Côté structure, le spectacle raconte en filigrane comment les hommes de la compagnie voulaient traiter du sujet du climat et les femmes de celui de leur place dans la société. Puisque le collectif fonctionne comme un espace démocratique et consensuel, Encore plus, partout, tout le temps conjugue les deux, qui sont finalement loin d’être déconnectés, comme l’a compris depuis longtemps l’écoféminisme. Pour autant, garçons et filles n’étaient pas raccord. Et le spectacle entrelace des tranches de vie transformées en tranches de rire avec des inventions encore plus décollées du réel : des Parques qui tranchent leurs fils en période de pandémie, un coq à l’âne aux allures poético-schizophréniques, un fils qui tue son père ou encore un ours blanc qui, pour finir, dans un grand silence, traverse la banquise.

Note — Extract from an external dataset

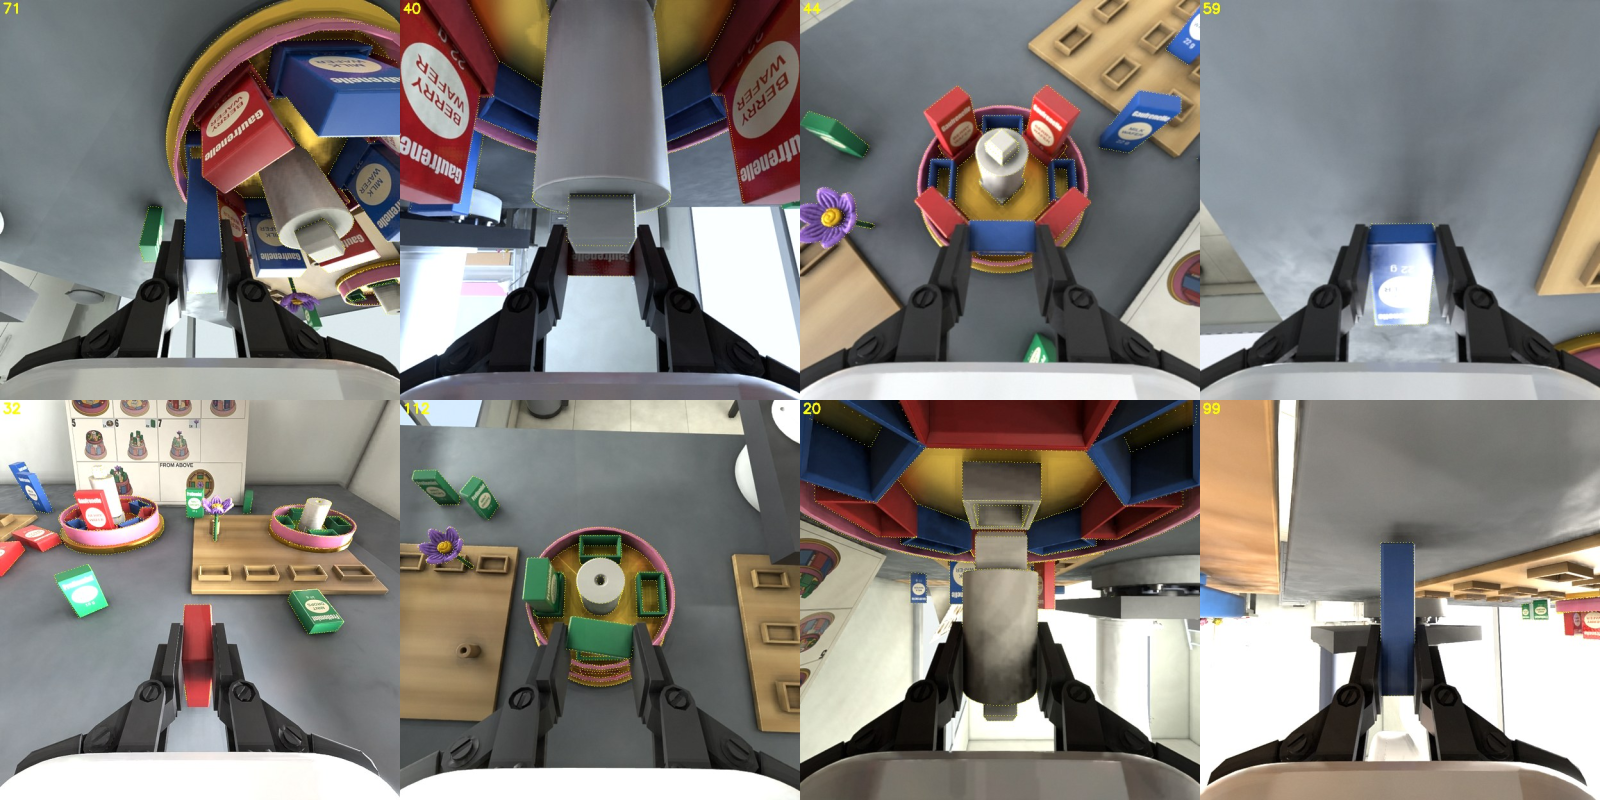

Le décor est 100 % recyclé, annoncent-ils pour commencer, et les toges récupérées d’un autre spectacle. Cela ne semble pas facile de s’inscrire dans une démarche écolo quand on veut faire du théâtre. Sur le fond, le collectif y parvient pourtant parfaitement bien, assumant sa parole prosélyte d’autant mieux qu’il n’hésite pas à en rire, sans pour autant y renoncer. Parfait mélange entre humour efficace et plus risqué, entre blagues potaches, satires, clashs et ruptures soudaines de ton, paroles adressées et fictions au plateau, entre personnages fictionnels et réels, entre tirades dynamiques et dialogues bien balancés, Encore plus, partout, tout le temps s’est aussi enrichi de quelques recettes des Chiens de Navarre – on pense, par exemple, à la dimension visuelle, costumes et scéno kitsch-oniriques et drôles – et aussi d’un peu de références théâtrales à la Perez et Boussiron. Mais la théâtralité dense, riche et pleinement maîtrisée qu’y affiche L’Avantage du doute ne tient en rien de la contrefaçon. Elle approfondit au contraire le style du collectif et fait de ce spectacle un incontournable de la saison.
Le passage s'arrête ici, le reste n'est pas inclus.